“Do I really have to go to that party? I won’t know anyone and I’ll feel so awkward.”
“She just rubs me the wrong way. If she wasn’t my sister-in-law, I’d never talk to her.”
“I know the store is only 2 miles away. But riding my bike on the road scares me. What if I get hit by a car?”
Sometimes we’re socially awkward. We dislike people for no reason. And we’re scared to try new things.
No big deal, right? We’re only human after all.
Then why do we expect so much from our dogs?
The Life of a Dog
Most dogs make very few choices. They
- go on walks where and when it’s convenient for their person,
- eat what’s put in front of them (unless the counter or garbage happens to be unguarded),
- socialize with whoever approaches them.
They rarely get to choose who to live with. And I’ve never heard of anyone asking the dog whether he thought they should have a baby.
Luckily, dogs are amazingly adaptable.
They form a bond with us. And they are happy to share our lives, no matter how chaotic and unpredictable they may be. And they do all this without human reasoning to make sense of what’s happening around them.
But some dogs find life in human society harder than others.

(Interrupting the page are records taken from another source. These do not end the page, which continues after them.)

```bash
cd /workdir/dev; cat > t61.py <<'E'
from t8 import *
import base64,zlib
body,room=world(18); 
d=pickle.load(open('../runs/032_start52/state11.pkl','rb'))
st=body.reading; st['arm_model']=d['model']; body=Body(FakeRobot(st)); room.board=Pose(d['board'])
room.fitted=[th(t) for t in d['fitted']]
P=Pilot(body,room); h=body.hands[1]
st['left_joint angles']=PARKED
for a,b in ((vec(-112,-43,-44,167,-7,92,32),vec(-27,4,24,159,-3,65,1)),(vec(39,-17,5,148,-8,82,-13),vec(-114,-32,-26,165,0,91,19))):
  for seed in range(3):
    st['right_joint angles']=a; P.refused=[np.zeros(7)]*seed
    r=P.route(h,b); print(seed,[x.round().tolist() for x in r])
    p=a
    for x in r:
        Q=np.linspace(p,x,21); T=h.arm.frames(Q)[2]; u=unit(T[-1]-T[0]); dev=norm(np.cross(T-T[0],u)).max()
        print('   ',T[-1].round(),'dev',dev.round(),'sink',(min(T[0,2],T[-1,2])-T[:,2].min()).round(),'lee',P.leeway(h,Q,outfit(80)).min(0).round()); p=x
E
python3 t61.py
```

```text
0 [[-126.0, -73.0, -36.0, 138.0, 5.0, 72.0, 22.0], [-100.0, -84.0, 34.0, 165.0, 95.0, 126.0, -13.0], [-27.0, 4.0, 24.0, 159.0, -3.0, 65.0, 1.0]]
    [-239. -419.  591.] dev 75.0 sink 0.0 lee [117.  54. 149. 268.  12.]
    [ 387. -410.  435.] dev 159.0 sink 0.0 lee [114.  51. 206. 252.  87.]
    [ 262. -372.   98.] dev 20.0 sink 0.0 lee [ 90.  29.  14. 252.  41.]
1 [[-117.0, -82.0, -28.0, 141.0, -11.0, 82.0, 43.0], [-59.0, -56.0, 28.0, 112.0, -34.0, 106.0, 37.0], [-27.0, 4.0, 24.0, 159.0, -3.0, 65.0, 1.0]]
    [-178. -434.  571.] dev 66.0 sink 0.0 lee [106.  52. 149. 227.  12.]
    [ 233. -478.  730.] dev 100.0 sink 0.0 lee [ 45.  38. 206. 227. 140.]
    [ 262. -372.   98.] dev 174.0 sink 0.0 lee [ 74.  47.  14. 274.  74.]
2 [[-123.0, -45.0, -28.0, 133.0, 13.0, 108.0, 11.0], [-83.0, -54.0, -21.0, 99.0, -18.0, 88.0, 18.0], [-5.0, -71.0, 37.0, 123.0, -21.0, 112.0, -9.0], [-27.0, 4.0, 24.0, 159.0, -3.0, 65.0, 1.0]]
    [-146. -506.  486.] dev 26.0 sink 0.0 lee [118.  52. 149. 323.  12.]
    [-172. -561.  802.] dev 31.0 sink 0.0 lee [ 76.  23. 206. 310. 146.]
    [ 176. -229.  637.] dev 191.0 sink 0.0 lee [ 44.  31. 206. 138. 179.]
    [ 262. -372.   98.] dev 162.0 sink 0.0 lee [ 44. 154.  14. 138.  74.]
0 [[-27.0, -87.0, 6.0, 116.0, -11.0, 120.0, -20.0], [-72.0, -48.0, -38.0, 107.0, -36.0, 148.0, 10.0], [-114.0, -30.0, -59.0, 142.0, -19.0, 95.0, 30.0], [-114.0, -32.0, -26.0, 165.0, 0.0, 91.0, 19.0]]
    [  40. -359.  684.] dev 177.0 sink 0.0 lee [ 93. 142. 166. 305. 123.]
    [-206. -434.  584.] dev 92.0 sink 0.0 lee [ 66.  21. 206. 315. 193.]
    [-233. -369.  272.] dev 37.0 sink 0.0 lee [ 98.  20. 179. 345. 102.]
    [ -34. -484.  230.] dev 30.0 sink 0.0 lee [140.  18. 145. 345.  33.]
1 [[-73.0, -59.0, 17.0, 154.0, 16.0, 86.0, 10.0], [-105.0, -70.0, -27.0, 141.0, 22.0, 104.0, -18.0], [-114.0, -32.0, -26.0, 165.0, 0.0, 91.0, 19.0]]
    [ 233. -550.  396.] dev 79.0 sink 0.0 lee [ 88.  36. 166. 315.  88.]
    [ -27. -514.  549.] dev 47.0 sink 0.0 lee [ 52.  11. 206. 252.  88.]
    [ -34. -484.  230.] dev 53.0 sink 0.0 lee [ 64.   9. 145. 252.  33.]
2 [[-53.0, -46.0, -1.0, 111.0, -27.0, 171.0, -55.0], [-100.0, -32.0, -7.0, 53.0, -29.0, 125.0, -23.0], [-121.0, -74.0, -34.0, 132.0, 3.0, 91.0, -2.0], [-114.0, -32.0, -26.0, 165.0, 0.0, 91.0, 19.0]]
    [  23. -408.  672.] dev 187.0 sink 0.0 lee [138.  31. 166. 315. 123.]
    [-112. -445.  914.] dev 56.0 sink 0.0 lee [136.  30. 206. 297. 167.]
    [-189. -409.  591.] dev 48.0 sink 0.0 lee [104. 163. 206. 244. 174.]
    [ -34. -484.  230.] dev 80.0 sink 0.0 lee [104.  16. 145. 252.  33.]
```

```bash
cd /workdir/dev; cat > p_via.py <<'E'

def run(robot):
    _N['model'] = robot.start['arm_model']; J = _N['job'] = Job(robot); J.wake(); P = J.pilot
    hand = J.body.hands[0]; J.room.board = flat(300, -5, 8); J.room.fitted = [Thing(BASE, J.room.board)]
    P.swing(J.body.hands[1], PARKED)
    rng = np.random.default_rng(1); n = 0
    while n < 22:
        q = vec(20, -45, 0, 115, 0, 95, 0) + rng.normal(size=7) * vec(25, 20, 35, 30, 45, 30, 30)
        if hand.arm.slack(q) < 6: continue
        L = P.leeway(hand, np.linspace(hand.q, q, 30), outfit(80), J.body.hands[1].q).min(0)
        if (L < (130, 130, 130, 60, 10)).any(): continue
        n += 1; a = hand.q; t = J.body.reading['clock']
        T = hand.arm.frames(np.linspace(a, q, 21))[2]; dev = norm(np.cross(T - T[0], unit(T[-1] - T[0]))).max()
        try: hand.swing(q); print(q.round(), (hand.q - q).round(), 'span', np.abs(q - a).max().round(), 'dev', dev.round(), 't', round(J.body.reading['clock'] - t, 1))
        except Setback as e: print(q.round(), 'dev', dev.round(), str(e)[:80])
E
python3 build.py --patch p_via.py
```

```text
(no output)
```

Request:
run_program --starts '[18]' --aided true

Their loving people have the job of explaining why their dog barks and growls at someone else’s off-leash dog who is “just being friendly.” They face the pressure of friends who don’t understand why they can’t just put the dog in a kennel and go on vacation for a long weekend. And they start to feel a little nuts from managing every interaction between their “crazy” dog and the rest of the world.
But dogs aren’t crazy. They’re just acting like humans.
Some Dogs Are Like Neurotic Humans
A happy, well-adjusted dog barks, roots through trash, rolls in stinky stuff, sniffs butts, and growls when someone irritates her. That’s normal dog behavior. And some people devote most of their relationship to trying to keep their dog from behaving like a dog.
A dog challenged by life in our world does all those doggy things. But they also bark insanely when someone walks by the window, pull and lunge on leash at every strange dog or person who comes within 30 feet, or cower at loud noises.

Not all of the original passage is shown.